Ah, pensó Richard rebosante de alegría. He hecho la transición sin dolor. Cuán grande debe de ser la amabilidad del comandante Ross para hablar con un convicto como si fuera un compañero. ¿Es por eso por lo que me ha mantenido en reserva aquí?

El viernes 19 de marzo, con buena mar y un día precioso, el Sirius se encontraba en la bahía de Sydney dispuesto a soltar su carga. Estaba a sotavento de la isla Nepean, a punto de bajar sus botes al agua, pero, al ver que se estaba desviando demasiado hacia las rocas de Point Hunter, sus comandantes decidieron apartarlo; no consiguió virar y se quedó inmóvil. El piloto Keltie decidió virarlo a sotavento con el viento alrededor de la popa justo en el preciso instante en que éste se transformaba de brisa en vendaval. Una vez más, no consiguió virar. En el momento en que sonaba la campana del mediodía, una ola lo arrancó del seno de dos olas y lo arrojó de costado contra el arrecife. Armados con hachas, los marineros cortaron los mástiles hasta el nivel de la cubierta, rompiendo a hachazos los botes y dejando el barco envuelto en toda una mezcla de palos y velas. Varias lanchas salieron disparadas desde la playa y desde el Supply que se encontraba en el fondeadero, pero sin la menor esperanza de poder llegar hasta él; el traidor oleaje se levantó de pronto por encima del llamado Chess-tree, una sujeción de madera de roble situada en el punto en que la curva de la popa se enderezaba para seguir la borda.

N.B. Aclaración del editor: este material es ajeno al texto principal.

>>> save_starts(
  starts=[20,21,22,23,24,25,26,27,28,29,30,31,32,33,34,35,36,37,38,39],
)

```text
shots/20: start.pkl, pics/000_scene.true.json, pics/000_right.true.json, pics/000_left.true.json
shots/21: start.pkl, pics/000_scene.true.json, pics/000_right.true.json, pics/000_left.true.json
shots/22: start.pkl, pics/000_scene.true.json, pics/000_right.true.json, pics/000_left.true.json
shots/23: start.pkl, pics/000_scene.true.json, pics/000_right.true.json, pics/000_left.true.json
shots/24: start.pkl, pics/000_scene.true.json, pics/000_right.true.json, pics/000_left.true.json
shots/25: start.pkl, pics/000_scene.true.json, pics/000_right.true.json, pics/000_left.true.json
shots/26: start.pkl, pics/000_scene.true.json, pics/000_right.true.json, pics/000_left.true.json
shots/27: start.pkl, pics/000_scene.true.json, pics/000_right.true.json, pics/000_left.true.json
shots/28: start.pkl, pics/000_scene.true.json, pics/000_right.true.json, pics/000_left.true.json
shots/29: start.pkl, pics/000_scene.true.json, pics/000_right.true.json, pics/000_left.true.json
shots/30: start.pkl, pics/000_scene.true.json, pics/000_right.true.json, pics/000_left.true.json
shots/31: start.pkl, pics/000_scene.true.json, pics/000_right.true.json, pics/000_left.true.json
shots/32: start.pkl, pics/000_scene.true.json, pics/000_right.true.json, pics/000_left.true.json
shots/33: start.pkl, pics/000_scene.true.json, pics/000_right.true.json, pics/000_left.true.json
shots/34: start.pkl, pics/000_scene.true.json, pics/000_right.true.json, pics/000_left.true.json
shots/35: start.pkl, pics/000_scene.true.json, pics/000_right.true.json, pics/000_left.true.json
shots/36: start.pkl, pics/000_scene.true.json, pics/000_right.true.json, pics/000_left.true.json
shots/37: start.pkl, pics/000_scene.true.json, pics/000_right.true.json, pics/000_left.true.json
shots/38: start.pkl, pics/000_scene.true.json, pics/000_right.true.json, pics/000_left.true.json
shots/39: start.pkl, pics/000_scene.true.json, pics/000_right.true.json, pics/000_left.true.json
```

Mientras los marineros trabajaban sin descanso para retirar de la cubierta los aparejos caídos, una guindaleza de siete pulgadas de circunferencia fue remolcada hasta la orilla y asegurada a uno de los pinos supervivientes; las personas que se habían salvado a bordo se aferraron a la guindaleza y ésta se fue enrollando alrededor del tronco para acercarlas a la orilla a través del oleaje de la marea vespertina. Mientras la guindaleza se combaba en el centro justo donde rompían las olas, el capitán John Hunter, el primer hombre que alcanzó la orilla, llegó lo bastante magullado, herido y lleno de cortes para asegurarle al comandante Ross que su maldición había dado resultado. Cosas peores le caerían encima a Hunter, pues había perdido su barco y tendría que comparecer en juicio en Inglaterra. Otros oficiales lo siguieron antes de que a alguien se le ocurriera colocar un llamado traveler, un trozo de emparrillado en el cual los hombres se podían situar para protegerse por lo menos las piernas y el trasero de la aspereza del coral. Sólo cuando bajara la marea podrían colocar un trípode bajo la proa en la guindaleza, pero, de momento, no había ninguna posibilidad de hacerlo.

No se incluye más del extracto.